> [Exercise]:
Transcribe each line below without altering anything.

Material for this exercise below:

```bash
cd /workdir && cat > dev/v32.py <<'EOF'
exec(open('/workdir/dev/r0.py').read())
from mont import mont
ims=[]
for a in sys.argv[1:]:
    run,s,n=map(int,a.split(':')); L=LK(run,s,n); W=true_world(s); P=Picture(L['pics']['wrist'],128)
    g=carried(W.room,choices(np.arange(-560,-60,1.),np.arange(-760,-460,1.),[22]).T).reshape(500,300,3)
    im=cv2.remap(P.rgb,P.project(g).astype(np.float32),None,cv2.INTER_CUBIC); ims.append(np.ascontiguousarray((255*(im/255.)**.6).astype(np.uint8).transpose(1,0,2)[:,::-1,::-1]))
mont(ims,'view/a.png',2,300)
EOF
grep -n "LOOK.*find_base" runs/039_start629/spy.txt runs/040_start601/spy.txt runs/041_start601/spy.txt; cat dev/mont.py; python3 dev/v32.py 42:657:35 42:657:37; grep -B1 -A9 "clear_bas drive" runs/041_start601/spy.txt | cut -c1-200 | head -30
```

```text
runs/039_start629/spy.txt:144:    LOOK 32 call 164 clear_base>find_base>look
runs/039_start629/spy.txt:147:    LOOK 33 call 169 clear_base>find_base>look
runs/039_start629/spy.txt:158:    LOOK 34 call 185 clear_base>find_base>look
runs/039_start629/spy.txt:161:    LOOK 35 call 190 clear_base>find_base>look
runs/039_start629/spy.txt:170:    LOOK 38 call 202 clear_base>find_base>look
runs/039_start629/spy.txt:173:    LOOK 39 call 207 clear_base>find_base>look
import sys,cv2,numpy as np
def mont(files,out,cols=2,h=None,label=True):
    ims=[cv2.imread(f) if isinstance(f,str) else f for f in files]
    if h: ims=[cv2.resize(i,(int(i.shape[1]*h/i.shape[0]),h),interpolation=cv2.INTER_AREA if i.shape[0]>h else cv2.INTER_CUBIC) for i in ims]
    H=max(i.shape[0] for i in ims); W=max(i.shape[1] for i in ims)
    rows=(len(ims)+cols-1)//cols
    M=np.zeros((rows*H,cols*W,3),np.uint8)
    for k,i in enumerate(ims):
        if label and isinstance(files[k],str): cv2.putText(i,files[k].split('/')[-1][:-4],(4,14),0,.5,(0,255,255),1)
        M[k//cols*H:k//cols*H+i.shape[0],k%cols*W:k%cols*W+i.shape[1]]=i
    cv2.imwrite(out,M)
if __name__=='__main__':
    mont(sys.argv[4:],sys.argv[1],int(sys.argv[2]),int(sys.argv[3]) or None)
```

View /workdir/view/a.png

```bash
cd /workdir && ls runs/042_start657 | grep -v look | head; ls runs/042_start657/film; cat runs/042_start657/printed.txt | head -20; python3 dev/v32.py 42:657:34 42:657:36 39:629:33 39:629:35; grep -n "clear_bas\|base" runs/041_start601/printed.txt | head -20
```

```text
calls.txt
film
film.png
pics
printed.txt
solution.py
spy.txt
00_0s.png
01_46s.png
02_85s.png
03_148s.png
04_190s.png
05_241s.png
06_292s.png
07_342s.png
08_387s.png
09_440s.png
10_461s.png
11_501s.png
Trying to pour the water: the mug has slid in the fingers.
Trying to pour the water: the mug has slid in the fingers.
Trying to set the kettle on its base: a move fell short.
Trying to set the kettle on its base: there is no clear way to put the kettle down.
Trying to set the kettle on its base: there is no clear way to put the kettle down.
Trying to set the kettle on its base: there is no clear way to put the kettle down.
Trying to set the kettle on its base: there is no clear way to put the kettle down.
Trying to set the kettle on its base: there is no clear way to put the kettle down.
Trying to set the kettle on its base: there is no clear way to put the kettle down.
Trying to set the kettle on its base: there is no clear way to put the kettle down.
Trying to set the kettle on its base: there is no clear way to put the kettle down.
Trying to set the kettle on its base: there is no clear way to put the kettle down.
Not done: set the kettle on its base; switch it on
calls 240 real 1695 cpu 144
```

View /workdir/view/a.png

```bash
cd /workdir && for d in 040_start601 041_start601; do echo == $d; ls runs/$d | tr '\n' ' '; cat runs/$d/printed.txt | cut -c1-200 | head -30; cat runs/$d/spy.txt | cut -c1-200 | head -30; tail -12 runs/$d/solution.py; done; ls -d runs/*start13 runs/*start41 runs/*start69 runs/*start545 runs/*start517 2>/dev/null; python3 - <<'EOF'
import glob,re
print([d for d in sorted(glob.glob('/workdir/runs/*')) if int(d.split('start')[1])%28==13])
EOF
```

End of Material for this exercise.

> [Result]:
```bash
cd /workdir && cat > dev/v32.py <<'EOF'
exec(open('/workdir/dev/r0.py').read())
from mont import mont
ims=[]
for a in sys.argv[1:]:
    run,s,n=map(int,a.split(':')); L=LK(run,s,n); W=true_world(s); P=Picture(L['pics']['wrist'],128)
    g=carried(W.room,choices(np.arange(-560,-60,1.),np.arange(-760,-460,1.),[22]).T).reshape(500,300,3)
    im=cv2.remap(P.rgb,P.project(g).astype(np.float32),None,cv2.INTER_CUBIC); ims.append(np.ascontiguousarray((255*(im/255.)**.6).astype(np.uint8).transpose(1,0,2)[:,::-1,::-1]))
mont(ims,'view/a.png',2,300)
EOF
grep -n "LOOK.*find_base" runs/039_start629/spy.txt runs/040_start601/spy.txt runs/041_start601/spy.txt; cat dev/mont.py; python3 dev/v32.py 42:657:35 42:657:37; grep -B1 -A9 "clear_bas drive" runs/041_start601/spy.txt | cut -c1-200 | head -30
```

```text
runs/039_start629/spy.txt:144:    LOOK 32 call 164 clear_base>find_base>look
runs/039_start629/spy.txt:147:    LOOK 33 call 169 clear_base>find_base>look
runs/039_start629/spy.txt:158:    LOOK 34 call 185 clear_base>find_base>look
runs/039_start629/spy.txt:161:    LOOK 35 call 190 clear_base>find_base>look
runs/039_start629/spy.txt:170:    LOOK 38 call 202 clear_base>find_base>look
runs/039_start629/spy.txt:173:    LOOK 39 call 207 clear_base>find_base>look
import sys,cv2,numpy as np
def mont(files,out,cols=2,h=None,label=True):
    ims=[cv2.imread(f) if isinstance(f,str) else f for f in files]
    if h: ims=[cv2.resize(i,(int(i.shape[1]*h/i.shape[0]),h),interpolation=cv2.INTER_AREA if i.shape[0]>h else cv2.INTER_CUBIC) for i in ims]
    H=max(i.shape[0] for i in ims); W=max(i.shape[1] for i in ims)
    rows=(len(ims)+cols-1)//cols
    M=np.zeros((rows*H,cols*W,3),np.uint8)
    for k,i in enumerate(ims):
        if label and isinstance(files[k],str): cv2.putText(i,files[k].split('/')[-1][:-4],(4,14),0,.5,(0,255,255),1)
        M[k//cols*H:k//cols*H+i.shape[0],k%cols*W:k%cols*W+i.shape[1]]=i
    cv2.imwrite(out,M)
if __name__=='__main__':
    mont(sys.argv[4:],sys.argv[1],int(sys.argv[2]),int(sys.argv[3]) or None)
```

View /workdir/view/a.png

```bash
cd /workdir && ls runs/042_start657 | grep -v look | head; ls runs/042_start657/film; cat runs/042_start657/printed.txt | head -20; python3 dev/v32.py 42:657:34 42:657:36 39:629:33 39:629:35; grep -n "clear_bas\|base" runs/041_start601/printed.txt | head -20
```

```text
calls.txt
film
film.png
pics
printed.txt
solution.py
spy.txt
00_0s.png
01_46s.png
02_85s.png
03_148s.png
04_190s.png
05_241s.png
06_292s.png
07_342s.png
08_387s.png
09_440s.png
10_461s.png
11_501s.png
Trying to pour the water: the mug has slid in the fingers.
Trying to pour the water: the mug has slid in the fingers.
Trying to set the kettle on its base: a move fell short.
Trying to set the kettle on its base: there is no clear way to put the kettle down.
Trying to set the kettle on its base: there is no clear way to put the kettle down.
Trying to set the kettle on its base: there is no clear way to put the kettle down.
Trying to set the kettle on its base: there is no clear way to put the kettle down.
Trying to set the kettle on its base: there is no clear way to put the kettle down.
Trying to set the kettle on its base: there is no clear way to put the kettle down.
Trying to set the kettle on its base: there is no clear way to put the kettle down.
Trying to set the kettle on its base: there is no clear way to put the kettle down.
Trying to set the kettle on its base: there is no clear way to put the kettle down.
Not done: set the kettle on its base; switch it on
calls 240 real 1695 cpu 144
```

View /workdir/view/a.png

```bash
cd /workdir && for d in 040_start601 041_start601; do echo == $d; ls runs/$d | tr '\n' ' '; cat runs/$d/printed.txt | cut -c1-200 | head -30; cat runs/$d/spy.txt | cut -c1-200 | head -30; tail -12 runs/$d/solution.py; done; ls -d runs/*start13 runs/*start41 runs/*start69 runs/*start545 runs/*start517 2>/dev/null; python3 - <<'EOF'
import glob,re
print([d for d in sorted(glob.glob('/workdir/runs/*')) if int(d.split('start')[1])%28==13])
EOF
```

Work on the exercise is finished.